Başbakan kendisi gibi düşünmeyen, farklı bir fikir beyan herkesi anında karşı tarafa, vatana ihanet edenler(!) safına koyuyor. Hele dün TÜSİAD’a söyledikleri yenir yutulur gibi değil. O konuşmadan bazı cümleler şöyle: “Darbe girişimine karşı tavır koymuyorsunuz öyle mi? O zaman bizi karşınızda bulacaksınız. Sen küresel sermeye gelmez ifadesini kullanarak kendi hükümetini tehdit ediyorsun öyle mi? O zaman cevabını alacaksın. Sen hangi yüzle bu idarenin bakanlarını TÜSİAD’a davet edeceksin, bizimle herhangi bir işini görmeye geleceksin hangi yüzle? Kalkıp da TÜSİAD Başkanı, ‘Böyle bir ülkeye küresel sermaye gelmez’ diyemez. Diyorsa bu vatana ihanettir.” Yani; Başbakan gibi düşünmüyorsanız ihanet içindeki vatan hainlerisiniz! Neye canı sıkılıyorsa anında yüksek perdeden en ağır cümlelerle eleştiren, eleştirmekle de kalmayıp tehdit eden Başbakan’ın sözleri en ortalama demokrasilerde bile nefret söylemi kapsamına girecek nitelikler taşıyor.

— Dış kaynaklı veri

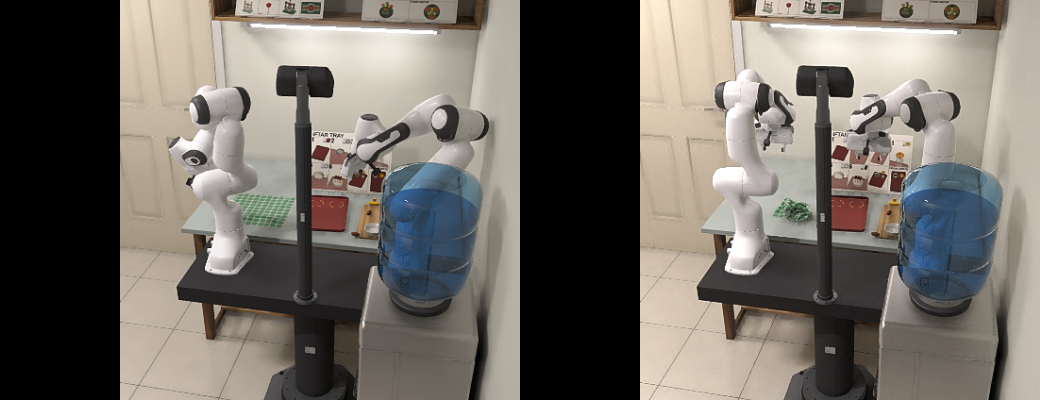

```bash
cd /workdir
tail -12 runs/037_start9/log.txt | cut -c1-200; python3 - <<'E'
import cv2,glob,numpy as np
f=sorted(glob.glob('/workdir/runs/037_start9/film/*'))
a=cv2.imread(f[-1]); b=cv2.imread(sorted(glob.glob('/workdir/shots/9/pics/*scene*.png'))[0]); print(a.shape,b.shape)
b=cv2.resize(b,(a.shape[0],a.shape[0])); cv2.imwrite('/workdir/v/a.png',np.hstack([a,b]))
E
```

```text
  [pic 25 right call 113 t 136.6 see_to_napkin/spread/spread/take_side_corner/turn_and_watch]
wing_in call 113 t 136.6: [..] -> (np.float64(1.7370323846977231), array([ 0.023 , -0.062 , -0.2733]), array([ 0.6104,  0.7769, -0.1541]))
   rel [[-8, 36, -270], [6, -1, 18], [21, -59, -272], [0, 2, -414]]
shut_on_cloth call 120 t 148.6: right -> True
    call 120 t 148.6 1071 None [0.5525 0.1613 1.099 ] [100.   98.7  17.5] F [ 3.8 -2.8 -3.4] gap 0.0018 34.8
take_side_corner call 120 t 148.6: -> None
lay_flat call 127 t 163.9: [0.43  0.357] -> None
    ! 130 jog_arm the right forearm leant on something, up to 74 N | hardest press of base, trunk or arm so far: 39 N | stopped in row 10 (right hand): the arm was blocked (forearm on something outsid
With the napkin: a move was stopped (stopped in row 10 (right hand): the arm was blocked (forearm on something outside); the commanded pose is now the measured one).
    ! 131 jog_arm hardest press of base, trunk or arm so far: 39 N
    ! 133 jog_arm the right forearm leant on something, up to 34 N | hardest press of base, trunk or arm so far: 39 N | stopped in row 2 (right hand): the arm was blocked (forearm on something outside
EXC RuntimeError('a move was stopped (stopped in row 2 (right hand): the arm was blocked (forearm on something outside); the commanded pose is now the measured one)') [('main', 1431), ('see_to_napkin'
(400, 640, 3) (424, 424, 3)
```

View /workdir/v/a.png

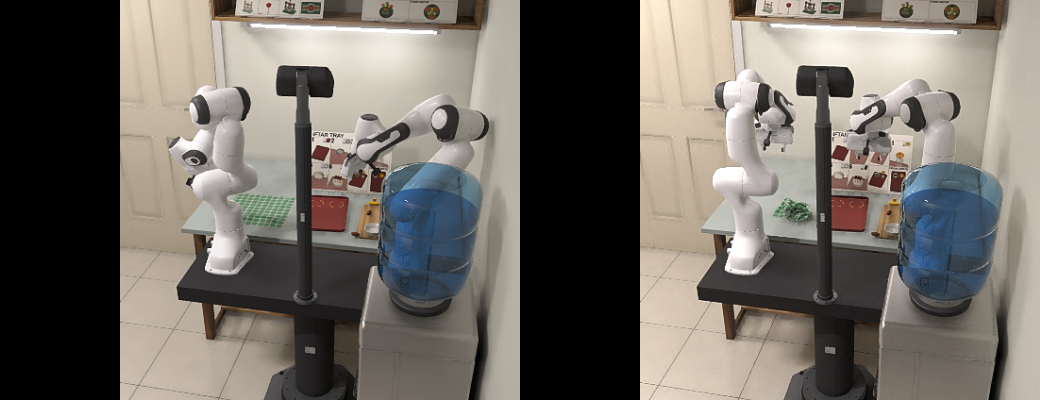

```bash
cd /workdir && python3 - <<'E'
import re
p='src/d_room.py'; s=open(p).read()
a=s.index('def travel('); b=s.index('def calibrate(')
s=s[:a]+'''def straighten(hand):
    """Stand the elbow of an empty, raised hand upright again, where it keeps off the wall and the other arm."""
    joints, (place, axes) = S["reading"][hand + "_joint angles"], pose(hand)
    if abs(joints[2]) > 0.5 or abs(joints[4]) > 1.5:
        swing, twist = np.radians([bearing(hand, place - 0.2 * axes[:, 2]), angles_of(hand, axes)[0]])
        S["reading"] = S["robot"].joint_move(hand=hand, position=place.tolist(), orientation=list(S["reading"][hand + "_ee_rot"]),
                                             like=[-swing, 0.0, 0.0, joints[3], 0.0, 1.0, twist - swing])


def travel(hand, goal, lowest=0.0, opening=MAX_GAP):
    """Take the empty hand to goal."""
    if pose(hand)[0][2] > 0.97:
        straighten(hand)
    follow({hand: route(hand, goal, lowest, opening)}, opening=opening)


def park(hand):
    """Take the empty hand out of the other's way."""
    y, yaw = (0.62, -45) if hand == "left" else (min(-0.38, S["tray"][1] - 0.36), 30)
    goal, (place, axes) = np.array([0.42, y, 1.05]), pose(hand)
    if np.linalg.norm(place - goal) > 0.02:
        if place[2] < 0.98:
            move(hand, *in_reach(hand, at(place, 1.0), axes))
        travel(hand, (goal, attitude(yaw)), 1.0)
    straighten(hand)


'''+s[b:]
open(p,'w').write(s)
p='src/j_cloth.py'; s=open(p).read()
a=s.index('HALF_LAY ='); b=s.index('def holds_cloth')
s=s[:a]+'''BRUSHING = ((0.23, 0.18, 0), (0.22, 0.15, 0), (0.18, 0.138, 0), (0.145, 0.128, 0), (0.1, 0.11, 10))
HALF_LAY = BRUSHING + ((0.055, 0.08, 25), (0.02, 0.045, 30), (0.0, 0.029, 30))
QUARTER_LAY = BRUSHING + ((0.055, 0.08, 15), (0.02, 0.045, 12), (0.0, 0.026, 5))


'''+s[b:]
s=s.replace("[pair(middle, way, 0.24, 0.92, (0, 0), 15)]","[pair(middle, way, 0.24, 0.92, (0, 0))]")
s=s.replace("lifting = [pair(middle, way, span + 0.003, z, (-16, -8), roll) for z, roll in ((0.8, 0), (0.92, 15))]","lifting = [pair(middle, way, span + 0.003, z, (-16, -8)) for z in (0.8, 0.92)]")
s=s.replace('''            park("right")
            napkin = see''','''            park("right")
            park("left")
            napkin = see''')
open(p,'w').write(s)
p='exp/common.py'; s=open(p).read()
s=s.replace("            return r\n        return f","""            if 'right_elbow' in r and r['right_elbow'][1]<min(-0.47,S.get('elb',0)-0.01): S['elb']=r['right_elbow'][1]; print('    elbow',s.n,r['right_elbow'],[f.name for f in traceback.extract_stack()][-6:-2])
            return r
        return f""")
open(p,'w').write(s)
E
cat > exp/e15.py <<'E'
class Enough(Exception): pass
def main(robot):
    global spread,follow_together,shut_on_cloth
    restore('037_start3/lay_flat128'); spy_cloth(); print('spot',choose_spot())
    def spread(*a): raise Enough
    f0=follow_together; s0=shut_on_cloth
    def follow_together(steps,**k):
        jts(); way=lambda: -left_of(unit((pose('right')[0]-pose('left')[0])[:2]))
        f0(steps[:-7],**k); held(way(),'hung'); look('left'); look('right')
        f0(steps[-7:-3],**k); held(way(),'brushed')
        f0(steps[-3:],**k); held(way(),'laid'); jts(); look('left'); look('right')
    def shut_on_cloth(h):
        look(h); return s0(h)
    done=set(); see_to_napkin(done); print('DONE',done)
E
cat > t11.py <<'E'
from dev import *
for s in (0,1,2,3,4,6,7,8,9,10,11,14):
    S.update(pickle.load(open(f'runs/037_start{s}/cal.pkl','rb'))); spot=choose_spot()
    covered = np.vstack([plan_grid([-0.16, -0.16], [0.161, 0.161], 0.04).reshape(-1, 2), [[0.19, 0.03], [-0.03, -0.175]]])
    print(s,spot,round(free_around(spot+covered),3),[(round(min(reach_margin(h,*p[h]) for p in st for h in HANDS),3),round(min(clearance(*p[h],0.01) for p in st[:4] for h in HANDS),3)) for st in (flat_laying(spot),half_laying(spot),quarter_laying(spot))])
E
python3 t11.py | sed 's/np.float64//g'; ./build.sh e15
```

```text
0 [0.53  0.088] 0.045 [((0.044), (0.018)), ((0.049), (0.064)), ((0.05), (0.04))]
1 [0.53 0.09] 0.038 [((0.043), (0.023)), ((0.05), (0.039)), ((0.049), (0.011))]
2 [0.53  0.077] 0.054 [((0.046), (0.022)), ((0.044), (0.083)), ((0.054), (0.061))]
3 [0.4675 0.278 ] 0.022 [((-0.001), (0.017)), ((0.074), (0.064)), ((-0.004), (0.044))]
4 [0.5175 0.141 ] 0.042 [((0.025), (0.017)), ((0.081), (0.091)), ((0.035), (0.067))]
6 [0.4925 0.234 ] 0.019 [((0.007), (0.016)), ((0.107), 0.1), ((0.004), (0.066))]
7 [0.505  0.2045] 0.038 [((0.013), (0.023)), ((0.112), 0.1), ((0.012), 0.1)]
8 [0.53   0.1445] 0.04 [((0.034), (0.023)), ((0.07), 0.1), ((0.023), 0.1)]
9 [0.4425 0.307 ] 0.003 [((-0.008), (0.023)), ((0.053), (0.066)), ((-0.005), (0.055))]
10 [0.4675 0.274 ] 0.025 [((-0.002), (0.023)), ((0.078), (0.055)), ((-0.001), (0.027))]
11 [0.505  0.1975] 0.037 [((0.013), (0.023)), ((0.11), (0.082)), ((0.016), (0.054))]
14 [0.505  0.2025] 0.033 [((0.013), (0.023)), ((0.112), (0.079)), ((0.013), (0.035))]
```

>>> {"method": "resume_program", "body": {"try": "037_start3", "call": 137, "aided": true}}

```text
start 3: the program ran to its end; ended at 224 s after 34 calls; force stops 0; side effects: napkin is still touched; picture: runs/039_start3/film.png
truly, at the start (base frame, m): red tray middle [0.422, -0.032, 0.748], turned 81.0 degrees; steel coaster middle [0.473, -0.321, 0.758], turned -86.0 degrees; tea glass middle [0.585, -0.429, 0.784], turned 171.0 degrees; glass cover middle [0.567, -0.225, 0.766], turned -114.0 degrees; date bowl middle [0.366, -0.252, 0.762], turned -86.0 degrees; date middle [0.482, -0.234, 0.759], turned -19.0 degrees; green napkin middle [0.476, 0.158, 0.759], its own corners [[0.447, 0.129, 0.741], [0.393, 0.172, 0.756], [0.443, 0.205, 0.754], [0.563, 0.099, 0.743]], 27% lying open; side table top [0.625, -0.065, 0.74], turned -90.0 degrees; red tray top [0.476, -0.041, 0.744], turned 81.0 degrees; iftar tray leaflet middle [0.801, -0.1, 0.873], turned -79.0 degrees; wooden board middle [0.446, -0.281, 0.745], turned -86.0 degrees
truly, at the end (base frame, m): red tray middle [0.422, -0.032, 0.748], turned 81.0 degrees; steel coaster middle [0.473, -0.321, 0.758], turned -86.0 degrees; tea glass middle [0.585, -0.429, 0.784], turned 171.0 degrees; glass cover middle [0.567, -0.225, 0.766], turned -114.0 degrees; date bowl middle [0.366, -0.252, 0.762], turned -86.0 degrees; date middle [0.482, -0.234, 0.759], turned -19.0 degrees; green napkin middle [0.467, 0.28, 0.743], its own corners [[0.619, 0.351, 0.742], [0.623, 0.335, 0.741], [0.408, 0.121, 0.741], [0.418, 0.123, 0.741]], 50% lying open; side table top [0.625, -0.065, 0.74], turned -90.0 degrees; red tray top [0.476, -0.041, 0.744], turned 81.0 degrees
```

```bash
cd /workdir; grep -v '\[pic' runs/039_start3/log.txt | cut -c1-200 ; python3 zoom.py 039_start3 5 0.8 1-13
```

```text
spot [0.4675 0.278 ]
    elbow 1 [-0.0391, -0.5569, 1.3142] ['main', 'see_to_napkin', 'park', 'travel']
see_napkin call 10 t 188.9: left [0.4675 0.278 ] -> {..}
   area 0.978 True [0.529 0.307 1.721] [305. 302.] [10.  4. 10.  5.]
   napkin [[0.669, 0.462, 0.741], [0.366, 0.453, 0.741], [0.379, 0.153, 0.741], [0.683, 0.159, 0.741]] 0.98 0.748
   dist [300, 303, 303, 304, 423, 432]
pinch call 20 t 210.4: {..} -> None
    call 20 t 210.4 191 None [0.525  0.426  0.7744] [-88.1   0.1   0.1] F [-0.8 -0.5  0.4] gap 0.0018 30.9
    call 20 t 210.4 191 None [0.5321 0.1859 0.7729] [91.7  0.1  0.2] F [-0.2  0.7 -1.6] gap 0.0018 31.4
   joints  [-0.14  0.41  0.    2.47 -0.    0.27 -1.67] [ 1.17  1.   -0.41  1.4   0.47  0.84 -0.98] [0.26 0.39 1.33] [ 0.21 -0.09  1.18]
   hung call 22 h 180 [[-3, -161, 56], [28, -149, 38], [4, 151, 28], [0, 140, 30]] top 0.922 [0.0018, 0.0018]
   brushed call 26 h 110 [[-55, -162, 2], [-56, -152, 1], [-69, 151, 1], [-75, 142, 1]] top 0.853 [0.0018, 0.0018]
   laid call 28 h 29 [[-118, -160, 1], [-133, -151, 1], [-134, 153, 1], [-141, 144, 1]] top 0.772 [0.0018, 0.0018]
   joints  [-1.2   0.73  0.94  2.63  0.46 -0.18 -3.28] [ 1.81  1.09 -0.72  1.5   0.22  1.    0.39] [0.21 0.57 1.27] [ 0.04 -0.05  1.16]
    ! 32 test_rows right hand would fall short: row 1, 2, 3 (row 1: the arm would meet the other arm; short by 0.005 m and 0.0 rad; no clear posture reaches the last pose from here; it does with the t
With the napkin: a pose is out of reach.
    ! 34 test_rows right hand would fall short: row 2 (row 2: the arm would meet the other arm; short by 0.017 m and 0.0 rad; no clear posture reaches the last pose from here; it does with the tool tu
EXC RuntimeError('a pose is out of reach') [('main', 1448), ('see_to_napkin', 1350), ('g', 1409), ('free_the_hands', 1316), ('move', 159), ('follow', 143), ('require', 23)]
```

Oysa AK Parti’nin varlık sebebi ötekileştirmeyi kaldırmak değil miydi? Yıllarca devlet otoritesini kullananlar tarafından horlanan, dışlanan, ötekileştirilen, tecrit ve tehdit edilenlere bir umut olsun diye kurulmamış mıydı bu parti? Adaletin ucu azıcık kendinize dokununca savunduğunuz her şeyi ama her şeyi kıymetsiz on paralık cam parçacıklarına mı dönüştürecektiniz?
Yoksa AK Parti sadece bir simülasyondan mı ibaretti?